O tema dominou as discussões com os analistas e investidores durante a apresentação sobre a operação. Essa parte das novidades não agradou. Alguns deixaram claro que havia expectativa de que a americanas inc poderia ser um veículo para explorar oportunidades na América Latina, por exemplo. Mas veio um balde de água fria. Como os donos do grupo são quem são — os investidores que exploraram a consolidação global do mundo das cervejas com a AB Inbev e ainda uniram Kraft e Haeinz — ficou uma certa frustração no ar.

A conclusão que predominou é que após anos e anos no aguardo da união entre Lojas Americas e B2W, a transação chegou , mas com um jeitão meio 'Brasil velho'. A holding migra para os Estados Unidos, o grupo ganha ares de modernidade, mas o objetivo final é tão somente garantir a manutenção do controle.

Do lado operacional, houve uma visão positiva. Era um passo mais do que necessário, o que explica a valorização da B2W — combinado ao fato de que toda a mistura de ativos será feita a valores de mercado, sem sustos nessa etapa. Juntas, as companhias registraram um GMV, ou seja, vendas totais de R$ 40 bilhões no ano passado, com um Ebitda de R$ 3,3 bilhões. Desde de 1.999, quando o trio de ouro assumiu a operação, esses números significam multiplicar por 26 a receita e por 133 o Ebitda.

Mas, incomodou que por trás do discurso de Gutierrez ficou claro que o objetivo da listagem nos Estados Unidos é o espaço para alavancagem do controle. “Eu não sei se está claro para todo mundo o quanto nós valorizamos a cultura do dono”, disse o executivo em outro momento. Ele também frisou que a companhia acessou o mercado de dívida internacional pela primeira vez no ano passado e que a listagem fora do Brasil dará maior visibilidade e a expectativa de um custo menor.

O problema todo é que investidores já viram esse modelo antes. E não gostaram da aplicação, na época, e nem do resultado. Em 2007, o empresário Rubens Ometto criou a Cosan Limited e levou os papéis para a bolsa de Nova York, a Nyse. O objetivo era o mesmo. Ometto vislumbrava uma infinita oportunidade de consolidação e o mercado americano poderia lhe prover recursos sem ameaçar o controle do negócio.
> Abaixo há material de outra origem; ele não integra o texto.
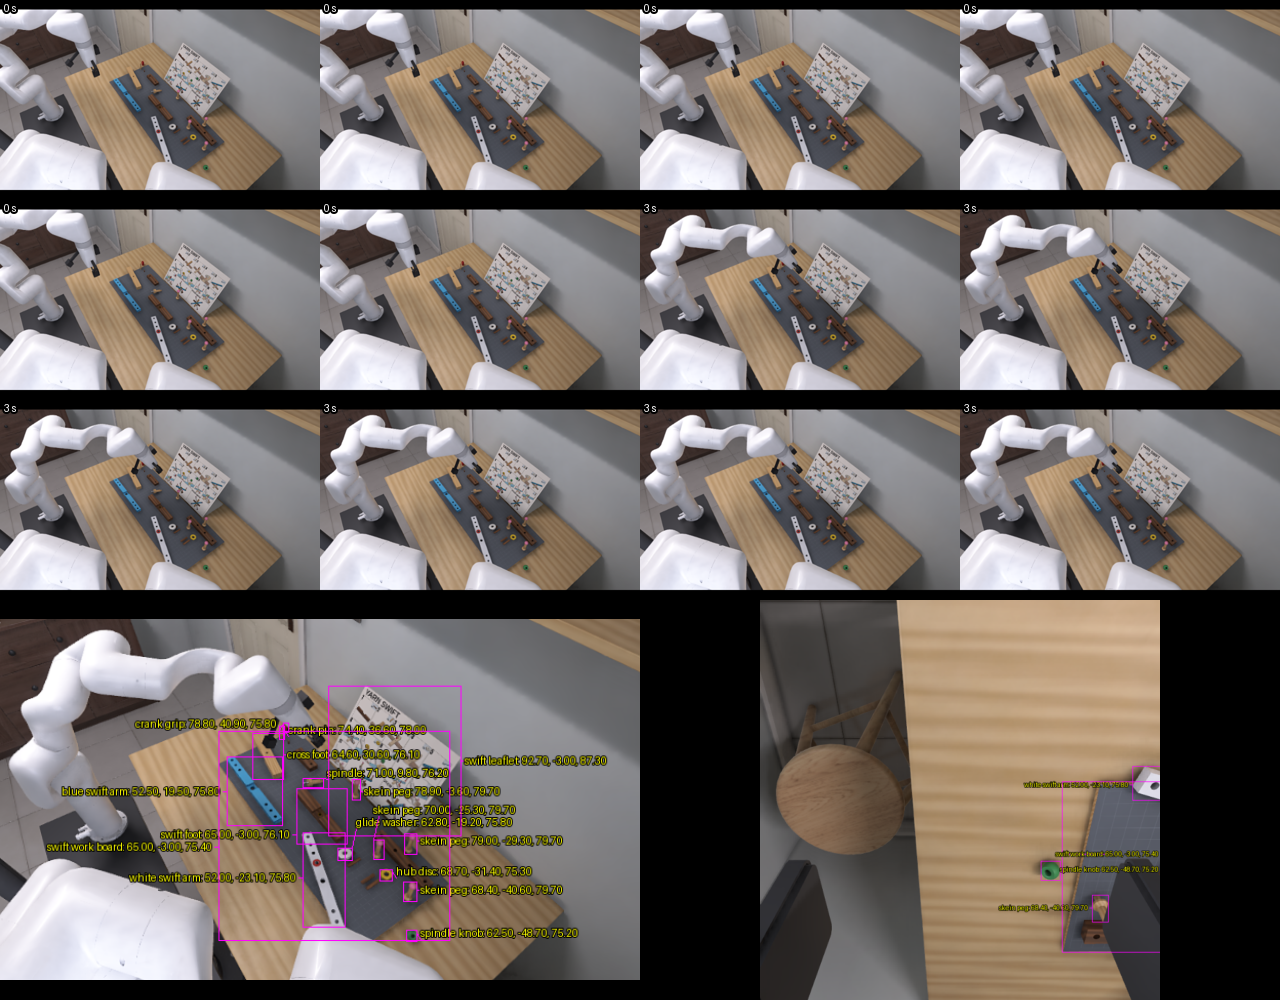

A história que se viu não foi essa. A divisão das companhias listadas, apesar de uma única e mesma operação, acabou criando um desconto e uma desconfiança constante dos investidores. O dinheiro da holding americana veio uma só vez e a liquidez ficou dividida. Levou 13 anos, mas Ometto reverteu esse modelo e concentrou a liquidez no Brasil. Para isso, até mesmo aceitou abrir mão de ter ele próprio, em sua holding, a maioria do capital.
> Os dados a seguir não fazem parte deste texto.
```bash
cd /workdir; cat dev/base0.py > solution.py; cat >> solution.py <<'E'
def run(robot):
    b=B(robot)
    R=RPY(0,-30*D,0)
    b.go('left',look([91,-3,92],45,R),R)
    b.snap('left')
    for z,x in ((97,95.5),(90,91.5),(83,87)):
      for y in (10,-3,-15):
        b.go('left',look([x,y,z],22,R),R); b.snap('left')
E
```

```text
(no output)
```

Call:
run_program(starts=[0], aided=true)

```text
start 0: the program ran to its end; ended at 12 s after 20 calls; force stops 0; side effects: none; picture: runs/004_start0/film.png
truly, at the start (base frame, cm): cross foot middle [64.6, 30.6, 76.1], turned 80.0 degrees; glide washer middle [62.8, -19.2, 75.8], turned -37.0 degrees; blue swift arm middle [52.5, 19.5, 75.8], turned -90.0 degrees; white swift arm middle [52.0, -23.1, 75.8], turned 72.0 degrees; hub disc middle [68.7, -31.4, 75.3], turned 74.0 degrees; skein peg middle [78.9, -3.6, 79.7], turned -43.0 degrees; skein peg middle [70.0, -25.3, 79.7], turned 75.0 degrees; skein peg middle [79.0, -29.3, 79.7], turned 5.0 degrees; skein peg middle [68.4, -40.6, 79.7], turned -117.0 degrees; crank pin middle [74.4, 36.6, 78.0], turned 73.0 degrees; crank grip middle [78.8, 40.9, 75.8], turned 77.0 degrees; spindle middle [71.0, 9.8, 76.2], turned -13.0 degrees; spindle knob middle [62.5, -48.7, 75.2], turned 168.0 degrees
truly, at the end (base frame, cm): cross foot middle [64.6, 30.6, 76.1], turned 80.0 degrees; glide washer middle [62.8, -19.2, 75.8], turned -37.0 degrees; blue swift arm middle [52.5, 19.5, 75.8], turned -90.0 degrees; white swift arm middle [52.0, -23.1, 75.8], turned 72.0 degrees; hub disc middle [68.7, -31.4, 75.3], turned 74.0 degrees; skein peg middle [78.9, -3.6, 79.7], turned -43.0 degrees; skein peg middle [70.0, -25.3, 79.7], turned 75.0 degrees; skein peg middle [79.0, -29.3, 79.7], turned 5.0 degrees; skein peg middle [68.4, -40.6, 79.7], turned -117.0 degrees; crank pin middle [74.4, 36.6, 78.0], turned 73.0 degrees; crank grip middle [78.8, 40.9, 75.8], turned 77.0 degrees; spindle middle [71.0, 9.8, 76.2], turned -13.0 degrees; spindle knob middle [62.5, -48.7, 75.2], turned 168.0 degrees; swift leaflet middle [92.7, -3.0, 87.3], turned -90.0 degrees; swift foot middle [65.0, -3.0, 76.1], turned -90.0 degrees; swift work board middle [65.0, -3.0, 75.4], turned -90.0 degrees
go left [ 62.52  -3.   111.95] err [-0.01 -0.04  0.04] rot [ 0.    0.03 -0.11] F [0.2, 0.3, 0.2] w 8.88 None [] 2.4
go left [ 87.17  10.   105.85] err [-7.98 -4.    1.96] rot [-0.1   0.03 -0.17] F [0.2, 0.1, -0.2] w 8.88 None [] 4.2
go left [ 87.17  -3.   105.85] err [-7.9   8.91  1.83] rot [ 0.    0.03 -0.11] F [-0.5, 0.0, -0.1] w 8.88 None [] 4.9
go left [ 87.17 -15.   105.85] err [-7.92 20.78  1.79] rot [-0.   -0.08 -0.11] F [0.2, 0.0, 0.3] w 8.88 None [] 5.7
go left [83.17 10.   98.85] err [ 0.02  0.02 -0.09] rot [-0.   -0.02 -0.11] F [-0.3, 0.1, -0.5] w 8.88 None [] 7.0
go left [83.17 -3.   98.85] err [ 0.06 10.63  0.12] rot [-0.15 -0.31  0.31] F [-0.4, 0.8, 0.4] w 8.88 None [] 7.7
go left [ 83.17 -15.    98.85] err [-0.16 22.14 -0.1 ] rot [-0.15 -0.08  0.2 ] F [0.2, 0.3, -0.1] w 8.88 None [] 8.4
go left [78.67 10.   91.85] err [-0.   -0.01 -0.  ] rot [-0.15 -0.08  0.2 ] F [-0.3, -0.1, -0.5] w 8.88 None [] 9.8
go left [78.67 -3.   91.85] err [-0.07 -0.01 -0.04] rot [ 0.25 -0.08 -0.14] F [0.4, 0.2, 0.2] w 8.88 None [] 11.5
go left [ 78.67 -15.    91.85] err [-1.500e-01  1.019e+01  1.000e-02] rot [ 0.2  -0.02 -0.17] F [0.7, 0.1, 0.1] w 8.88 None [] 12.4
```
Gutierrez disse não acreditar que esse não será o destino do Universo Americanas. Os investidores de mercado, pelo que tudo indica, pensam um tanto diferente. É difícil projetar se o mercado de 2021 é o mesmo de 2007 para o quesito governança corporativa. E também existe espaço para que a história seja diferente dada a visibilidade internacional que os sócios do comando possuem. Mas a americanas inc terá de provar seu propósito e valor com o tempo.

Lá, em Nova York, com as ações supervotantes, é possível controlar os poderes político da companhia com cerca de 10% do capital total. Aqui, no Brasil, um acionista que queira se manter majoritário pode, no máximo, reduzir sua fatia a 25% do capital, mais uma ação, se adotar o modelo de preferenciais (Pode ser 17%, para empresas com capital formado antes da reforma da Lei das S.As., em 2001, mas isso é detalhe demais). No caso da B2W, listada no Novo Mercado, precisa mesmo de maioria absoluta do capital. Um limite cinco vezes maior, portanto.

Se alavancarem o controle da Lojas Americanas nos Estados Unidos, a futura americanas inc, os atuais donos da companhia manterão sempre o poder sobre a holding e mais os 14,4% diretamente das ações daquela que será a Amer. Com isso, somarão influência sobre 53,3% do capital da americanas operacional, essa sim, listada no Novo Mercado da B3. Mas, economicamente, eles podem reduzir sua fatia a pouco mais de 18%.

A mensagem que Gutierrez passou durante a teleconferência é que o grupo está pronto para brigar forte no Brasil. Recursos competitivos são interessantes nesse percurso. Será preciso ver como eles vão chegar.